Но, как бы ни верил Кропоткин в то, что великая тенденция к взаимопомощи и солидарности пробивает себе дорогу уже в рамках существующего общества, он никогда не разделял представлений многих социал-демократов о торжестве прогрессивного начала и социализма в результате действия «объективно необходимых» законов, не зависящих от воли самих действующих и борющихся людей. Он всегда подчеркивал – и никогда не отказывался от этого утверждения, – что к моменту совершения революции народ должен быть готов к ней и хорошо представлять себе, что и как нужно сделать. Иначе, говорил Петр Алексеевич, революция погибнет: установится власть нового правящего слоя, который как раз будет обладать четким представлением о дальнейших шагах и мерах. Именно так, утверждал он, происходило в буржуазных революциях: буржуазия хорошо знала, чего она хотела, и в результате присвоила плоды борьбы народа, который бунтовал и восставал против старого порядка, но отдал в чужие руки дело построения нового. Такого развития событий следовало во что бы то ни стало избежать в будущем. Именно для этого нужны анархисты, нужна их целенаправленная идейная работа. «И если мы хотим, чтобы в день разгрома народ единодушно выставил наше требование, мы должны непрерывно распространять свои идеи и ясно выставить свой идеал будущего общества»[1108]. Хотя бы в самых общих чертах!
* * *
Кропоткин ясно понимал, что такое осознание большинством населения задач и направленности собственных действий не возникает молниеносно, как по мановению волшебной палочки. Наивно полагать, доказывал он, что достаточно простого яркого и громкого акта, чтобы «разбудить» спящий народ. Отсюда, в частности, вытекало и его скептическое, критическое отношение к тактике покушений, которыми увлекались некоторые анархисты в 1880-х и 1890-х годах. «Не люблю я этих взрывов, – писал он 30 ноября 1892 года Атабекяну, – и всегда говорю: „пуля дура, а штык молодец, а взрывчатое вещество и того дурее“»[1109].

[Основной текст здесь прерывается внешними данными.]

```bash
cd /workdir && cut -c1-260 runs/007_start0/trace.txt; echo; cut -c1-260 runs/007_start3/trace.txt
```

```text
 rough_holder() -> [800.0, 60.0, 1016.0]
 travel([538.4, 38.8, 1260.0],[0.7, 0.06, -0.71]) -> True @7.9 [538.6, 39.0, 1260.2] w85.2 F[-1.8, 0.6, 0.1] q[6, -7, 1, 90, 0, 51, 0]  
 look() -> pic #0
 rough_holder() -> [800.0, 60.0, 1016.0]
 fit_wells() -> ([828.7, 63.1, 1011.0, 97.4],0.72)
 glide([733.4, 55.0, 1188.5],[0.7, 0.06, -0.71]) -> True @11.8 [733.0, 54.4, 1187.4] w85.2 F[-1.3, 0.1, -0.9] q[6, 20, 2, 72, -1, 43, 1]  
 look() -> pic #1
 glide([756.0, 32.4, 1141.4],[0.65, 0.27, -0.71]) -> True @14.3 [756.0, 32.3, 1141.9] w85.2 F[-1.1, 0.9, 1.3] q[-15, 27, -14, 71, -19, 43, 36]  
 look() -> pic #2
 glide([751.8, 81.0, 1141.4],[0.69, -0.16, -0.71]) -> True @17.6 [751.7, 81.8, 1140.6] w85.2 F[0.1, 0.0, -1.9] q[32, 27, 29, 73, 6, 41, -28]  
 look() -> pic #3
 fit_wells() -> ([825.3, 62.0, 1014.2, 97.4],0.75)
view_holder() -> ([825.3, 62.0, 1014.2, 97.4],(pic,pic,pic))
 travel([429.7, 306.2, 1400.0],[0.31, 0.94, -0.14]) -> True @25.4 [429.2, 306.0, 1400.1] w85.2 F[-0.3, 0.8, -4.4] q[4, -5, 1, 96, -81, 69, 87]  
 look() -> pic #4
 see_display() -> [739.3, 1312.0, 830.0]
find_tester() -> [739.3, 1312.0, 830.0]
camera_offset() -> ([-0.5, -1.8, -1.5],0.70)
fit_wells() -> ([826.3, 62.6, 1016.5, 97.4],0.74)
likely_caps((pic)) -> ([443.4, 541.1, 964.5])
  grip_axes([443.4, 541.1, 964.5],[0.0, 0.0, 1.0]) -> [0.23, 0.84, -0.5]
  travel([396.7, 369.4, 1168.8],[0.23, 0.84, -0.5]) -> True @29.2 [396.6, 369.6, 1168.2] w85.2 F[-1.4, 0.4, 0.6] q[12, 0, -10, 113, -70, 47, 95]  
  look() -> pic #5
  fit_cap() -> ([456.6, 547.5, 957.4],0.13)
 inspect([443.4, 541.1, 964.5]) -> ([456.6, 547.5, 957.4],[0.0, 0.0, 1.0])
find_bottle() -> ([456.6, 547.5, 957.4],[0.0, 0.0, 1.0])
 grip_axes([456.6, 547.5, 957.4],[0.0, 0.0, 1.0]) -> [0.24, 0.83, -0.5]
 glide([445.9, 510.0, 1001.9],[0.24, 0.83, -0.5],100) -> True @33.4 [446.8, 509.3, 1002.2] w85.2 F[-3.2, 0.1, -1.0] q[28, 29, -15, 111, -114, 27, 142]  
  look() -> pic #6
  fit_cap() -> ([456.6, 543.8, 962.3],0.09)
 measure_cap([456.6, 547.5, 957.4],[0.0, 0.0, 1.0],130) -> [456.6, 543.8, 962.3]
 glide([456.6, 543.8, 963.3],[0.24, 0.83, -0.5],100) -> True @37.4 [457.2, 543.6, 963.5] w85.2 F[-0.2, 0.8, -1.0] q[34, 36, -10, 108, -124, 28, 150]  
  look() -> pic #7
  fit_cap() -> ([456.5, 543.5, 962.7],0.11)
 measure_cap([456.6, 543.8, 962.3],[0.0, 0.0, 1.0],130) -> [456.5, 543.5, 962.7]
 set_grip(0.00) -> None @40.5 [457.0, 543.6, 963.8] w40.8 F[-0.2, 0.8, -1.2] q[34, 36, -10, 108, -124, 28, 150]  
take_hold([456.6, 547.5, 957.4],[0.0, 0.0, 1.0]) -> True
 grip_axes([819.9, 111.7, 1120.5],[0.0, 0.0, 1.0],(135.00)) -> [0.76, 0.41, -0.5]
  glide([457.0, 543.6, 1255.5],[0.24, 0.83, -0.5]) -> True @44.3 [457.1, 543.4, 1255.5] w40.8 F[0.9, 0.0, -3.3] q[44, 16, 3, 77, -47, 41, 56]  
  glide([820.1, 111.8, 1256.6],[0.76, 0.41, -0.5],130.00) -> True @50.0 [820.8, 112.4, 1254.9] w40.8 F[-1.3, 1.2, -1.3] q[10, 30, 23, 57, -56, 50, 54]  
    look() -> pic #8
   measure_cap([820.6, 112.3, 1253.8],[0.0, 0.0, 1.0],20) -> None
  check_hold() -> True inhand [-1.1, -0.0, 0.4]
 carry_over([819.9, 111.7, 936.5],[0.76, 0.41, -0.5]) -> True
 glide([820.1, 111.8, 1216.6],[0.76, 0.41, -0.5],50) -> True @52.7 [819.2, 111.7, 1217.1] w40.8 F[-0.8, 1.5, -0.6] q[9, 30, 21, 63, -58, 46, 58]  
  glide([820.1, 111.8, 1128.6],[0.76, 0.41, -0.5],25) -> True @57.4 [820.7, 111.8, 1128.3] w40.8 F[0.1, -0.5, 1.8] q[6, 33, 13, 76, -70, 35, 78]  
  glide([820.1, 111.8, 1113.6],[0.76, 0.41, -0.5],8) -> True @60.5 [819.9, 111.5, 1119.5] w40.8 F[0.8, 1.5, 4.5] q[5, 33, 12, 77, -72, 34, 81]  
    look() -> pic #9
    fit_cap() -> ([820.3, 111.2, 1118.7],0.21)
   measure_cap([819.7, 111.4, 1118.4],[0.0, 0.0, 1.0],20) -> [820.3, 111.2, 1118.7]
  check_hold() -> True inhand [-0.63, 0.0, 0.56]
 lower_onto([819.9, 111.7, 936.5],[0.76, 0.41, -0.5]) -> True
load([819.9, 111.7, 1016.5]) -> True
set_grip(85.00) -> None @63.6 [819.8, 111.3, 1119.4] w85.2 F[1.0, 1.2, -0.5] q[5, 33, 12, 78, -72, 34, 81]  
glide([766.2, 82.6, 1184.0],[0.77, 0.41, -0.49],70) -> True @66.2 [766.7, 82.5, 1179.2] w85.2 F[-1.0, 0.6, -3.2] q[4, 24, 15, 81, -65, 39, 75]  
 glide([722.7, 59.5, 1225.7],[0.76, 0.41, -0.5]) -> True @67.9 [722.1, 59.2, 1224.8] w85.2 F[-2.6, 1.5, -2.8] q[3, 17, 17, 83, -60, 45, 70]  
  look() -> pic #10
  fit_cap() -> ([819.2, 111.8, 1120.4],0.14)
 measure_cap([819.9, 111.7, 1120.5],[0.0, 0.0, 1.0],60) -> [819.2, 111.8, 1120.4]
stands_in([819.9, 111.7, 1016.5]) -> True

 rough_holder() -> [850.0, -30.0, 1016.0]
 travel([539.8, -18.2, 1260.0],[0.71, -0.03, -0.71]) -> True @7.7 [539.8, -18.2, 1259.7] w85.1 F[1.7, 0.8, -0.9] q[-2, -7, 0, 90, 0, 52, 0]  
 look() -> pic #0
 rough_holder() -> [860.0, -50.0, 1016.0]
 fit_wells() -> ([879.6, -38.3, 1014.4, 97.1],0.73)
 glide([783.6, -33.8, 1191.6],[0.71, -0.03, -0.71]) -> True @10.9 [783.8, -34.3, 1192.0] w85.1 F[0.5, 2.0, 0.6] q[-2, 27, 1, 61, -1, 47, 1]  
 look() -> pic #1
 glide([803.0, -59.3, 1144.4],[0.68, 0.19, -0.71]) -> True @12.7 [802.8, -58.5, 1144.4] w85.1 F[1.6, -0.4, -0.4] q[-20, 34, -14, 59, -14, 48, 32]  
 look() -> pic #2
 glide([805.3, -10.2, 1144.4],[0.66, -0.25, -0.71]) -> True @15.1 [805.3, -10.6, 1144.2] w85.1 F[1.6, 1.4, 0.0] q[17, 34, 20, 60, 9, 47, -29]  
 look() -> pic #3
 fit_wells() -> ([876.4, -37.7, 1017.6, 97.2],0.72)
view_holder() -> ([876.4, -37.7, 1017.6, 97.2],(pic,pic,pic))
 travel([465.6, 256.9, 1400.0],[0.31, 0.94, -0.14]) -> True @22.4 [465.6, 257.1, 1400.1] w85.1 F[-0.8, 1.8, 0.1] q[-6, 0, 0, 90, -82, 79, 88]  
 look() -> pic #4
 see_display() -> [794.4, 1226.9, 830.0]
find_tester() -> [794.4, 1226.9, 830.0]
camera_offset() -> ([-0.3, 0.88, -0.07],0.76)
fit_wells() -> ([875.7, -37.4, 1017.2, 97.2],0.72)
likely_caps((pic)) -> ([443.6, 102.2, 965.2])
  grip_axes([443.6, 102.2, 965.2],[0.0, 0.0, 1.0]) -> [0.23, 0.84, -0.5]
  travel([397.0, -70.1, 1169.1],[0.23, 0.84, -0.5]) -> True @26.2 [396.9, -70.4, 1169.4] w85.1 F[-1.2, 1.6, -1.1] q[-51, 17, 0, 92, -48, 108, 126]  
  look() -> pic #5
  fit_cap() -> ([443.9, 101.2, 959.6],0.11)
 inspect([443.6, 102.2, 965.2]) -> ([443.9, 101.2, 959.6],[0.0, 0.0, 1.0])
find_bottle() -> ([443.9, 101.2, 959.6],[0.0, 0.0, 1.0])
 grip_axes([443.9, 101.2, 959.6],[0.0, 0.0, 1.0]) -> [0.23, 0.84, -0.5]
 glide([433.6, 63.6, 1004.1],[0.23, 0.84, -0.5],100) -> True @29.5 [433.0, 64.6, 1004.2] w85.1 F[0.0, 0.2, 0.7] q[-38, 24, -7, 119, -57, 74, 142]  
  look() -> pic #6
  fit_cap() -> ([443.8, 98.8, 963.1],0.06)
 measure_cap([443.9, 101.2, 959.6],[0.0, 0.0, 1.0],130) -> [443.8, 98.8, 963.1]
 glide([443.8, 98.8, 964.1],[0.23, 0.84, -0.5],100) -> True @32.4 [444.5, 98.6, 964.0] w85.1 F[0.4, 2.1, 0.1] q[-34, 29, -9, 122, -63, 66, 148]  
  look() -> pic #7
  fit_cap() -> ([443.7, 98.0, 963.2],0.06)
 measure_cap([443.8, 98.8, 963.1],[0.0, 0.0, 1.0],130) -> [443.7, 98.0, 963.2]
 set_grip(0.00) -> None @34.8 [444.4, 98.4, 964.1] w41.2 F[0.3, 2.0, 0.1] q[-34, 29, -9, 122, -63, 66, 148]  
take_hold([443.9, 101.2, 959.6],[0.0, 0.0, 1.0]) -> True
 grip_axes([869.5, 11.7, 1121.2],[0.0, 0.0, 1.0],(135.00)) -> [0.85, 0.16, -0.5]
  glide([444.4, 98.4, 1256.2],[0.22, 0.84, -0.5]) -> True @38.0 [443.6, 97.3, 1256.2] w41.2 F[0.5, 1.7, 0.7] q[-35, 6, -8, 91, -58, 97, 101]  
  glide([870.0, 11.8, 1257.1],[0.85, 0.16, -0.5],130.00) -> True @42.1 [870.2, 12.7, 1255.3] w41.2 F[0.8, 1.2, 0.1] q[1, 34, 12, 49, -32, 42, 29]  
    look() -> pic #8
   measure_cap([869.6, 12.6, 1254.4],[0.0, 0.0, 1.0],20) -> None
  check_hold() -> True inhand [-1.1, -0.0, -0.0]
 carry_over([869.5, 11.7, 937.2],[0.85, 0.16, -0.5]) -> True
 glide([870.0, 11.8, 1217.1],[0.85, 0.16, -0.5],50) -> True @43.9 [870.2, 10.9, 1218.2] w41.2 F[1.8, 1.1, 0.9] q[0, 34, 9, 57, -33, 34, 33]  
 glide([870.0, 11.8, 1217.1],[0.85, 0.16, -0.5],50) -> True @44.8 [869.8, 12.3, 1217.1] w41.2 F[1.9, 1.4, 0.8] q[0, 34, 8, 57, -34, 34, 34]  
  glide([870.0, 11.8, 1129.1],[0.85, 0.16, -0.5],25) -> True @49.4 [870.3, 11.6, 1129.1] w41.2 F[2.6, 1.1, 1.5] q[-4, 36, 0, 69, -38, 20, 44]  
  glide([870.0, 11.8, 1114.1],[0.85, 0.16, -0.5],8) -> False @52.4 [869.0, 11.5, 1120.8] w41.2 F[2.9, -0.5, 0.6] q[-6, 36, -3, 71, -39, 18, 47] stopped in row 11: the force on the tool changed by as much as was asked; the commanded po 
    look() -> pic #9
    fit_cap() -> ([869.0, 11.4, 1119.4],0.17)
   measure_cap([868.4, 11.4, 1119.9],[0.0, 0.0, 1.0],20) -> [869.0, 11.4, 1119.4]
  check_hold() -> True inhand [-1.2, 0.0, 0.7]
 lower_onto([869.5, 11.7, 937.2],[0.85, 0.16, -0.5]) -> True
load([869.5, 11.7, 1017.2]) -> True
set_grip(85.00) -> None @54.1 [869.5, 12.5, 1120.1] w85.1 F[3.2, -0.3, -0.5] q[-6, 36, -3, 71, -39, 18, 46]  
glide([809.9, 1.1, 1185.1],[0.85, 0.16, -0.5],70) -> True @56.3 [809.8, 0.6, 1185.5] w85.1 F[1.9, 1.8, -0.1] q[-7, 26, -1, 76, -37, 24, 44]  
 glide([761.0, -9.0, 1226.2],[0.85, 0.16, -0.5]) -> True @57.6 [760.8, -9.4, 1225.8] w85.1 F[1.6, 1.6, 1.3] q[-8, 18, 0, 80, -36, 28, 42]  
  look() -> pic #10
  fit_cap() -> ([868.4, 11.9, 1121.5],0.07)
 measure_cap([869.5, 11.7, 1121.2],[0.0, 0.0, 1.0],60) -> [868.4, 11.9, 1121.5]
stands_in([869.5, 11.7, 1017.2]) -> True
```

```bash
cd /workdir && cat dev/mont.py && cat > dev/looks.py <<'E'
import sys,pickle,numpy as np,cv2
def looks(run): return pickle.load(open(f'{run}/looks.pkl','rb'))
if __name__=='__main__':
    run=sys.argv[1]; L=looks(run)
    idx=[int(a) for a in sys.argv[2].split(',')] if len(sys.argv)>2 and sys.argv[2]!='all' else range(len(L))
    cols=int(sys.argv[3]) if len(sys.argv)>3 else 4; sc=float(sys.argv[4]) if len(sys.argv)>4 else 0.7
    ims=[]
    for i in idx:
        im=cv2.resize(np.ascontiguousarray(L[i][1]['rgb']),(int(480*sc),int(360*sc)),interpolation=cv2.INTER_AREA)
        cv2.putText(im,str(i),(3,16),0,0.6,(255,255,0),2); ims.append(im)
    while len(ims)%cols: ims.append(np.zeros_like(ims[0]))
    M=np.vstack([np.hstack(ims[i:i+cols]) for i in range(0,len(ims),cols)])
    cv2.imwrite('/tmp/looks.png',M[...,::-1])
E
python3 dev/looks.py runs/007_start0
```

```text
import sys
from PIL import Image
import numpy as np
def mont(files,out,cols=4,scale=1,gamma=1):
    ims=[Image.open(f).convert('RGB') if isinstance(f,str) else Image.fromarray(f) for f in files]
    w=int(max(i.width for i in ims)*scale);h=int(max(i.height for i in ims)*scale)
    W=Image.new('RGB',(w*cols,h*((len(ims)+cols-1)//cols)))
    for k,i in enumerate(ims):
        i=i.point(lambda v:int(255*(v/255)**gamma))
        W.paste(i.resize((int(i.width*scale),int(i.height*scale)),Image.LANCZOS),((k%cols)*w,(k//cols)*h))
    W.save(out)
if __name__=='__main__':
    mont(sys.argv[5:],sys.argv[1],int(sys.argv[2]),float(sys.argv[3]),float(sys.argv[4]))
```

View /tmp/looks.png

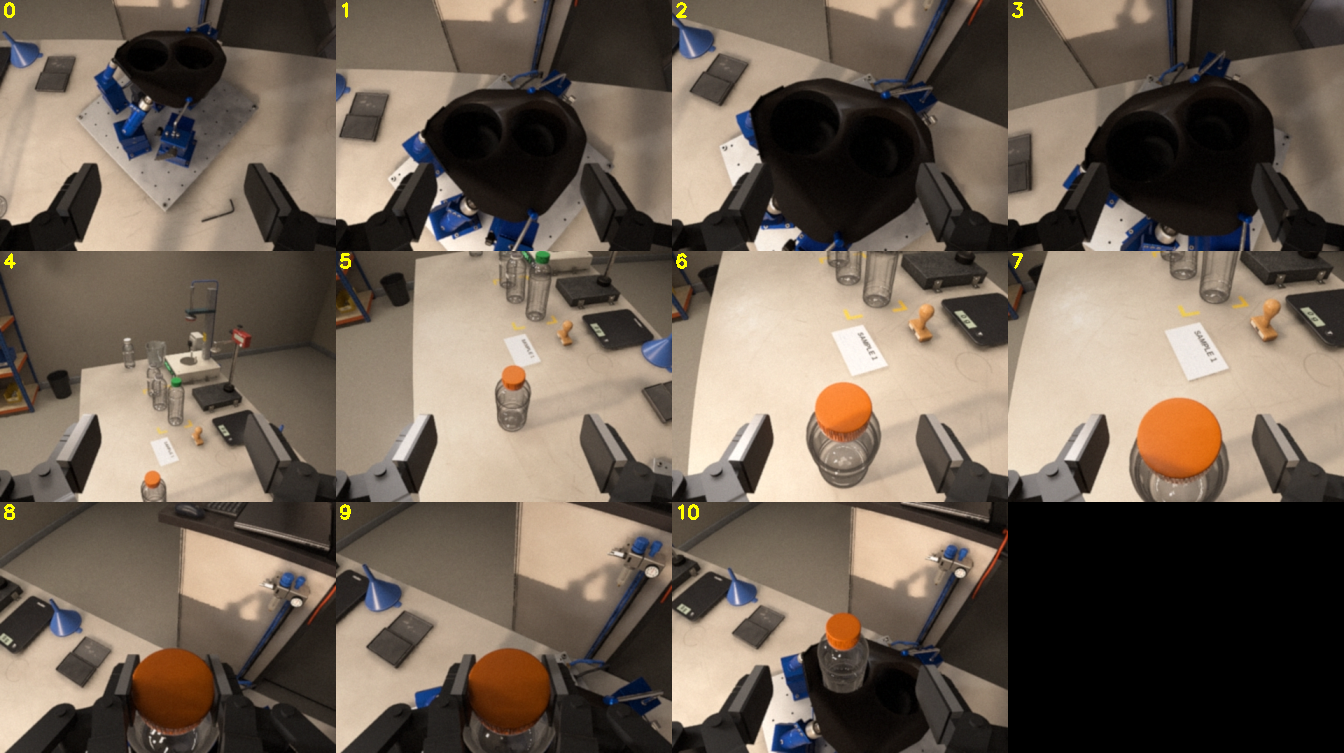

Голый индивидуализм, настроения в духе ницшеанского «сверхчеловека» только оттолкнут от революционеров основную массу людей. Петр Алексеевич готов был понять мотивы, которые толкали отчаявшихся бедняков на покушения против представителей власти, знати и богачей, но не считал их ни правильными, ни даже полезными. И даже понимая это отчаяние, Кропоткин сочувствовал жертвам таких нападений, как, скажем, австрийской императрице Елизавете, убитой в 1898 году итальянским анархистом Луиджи Лукени. «Нанести смертельный удар в сердце женщины только за то, что это сердце никогда не билось за страдающее человечество, – конечно, это ужасно! – писал Петр Алексеевич датскому литератору Георгу Брандесу. – Но до тех пор, пока будут такие избиения, какие происходили недавно в Италии; пока людей будут учить презрению к человеческой жизни; и пока им будут говорить, что убивать хорошо ради того, что ими считается благом для всего человечества, – будут новые и новые жертвы, если бы даже правители гильотинировали всех тех, кто становится на сторону бедных, кто изучает психологию бедноты и имеет мужество открыто высказывать то, чему их учит эта психология»[1110].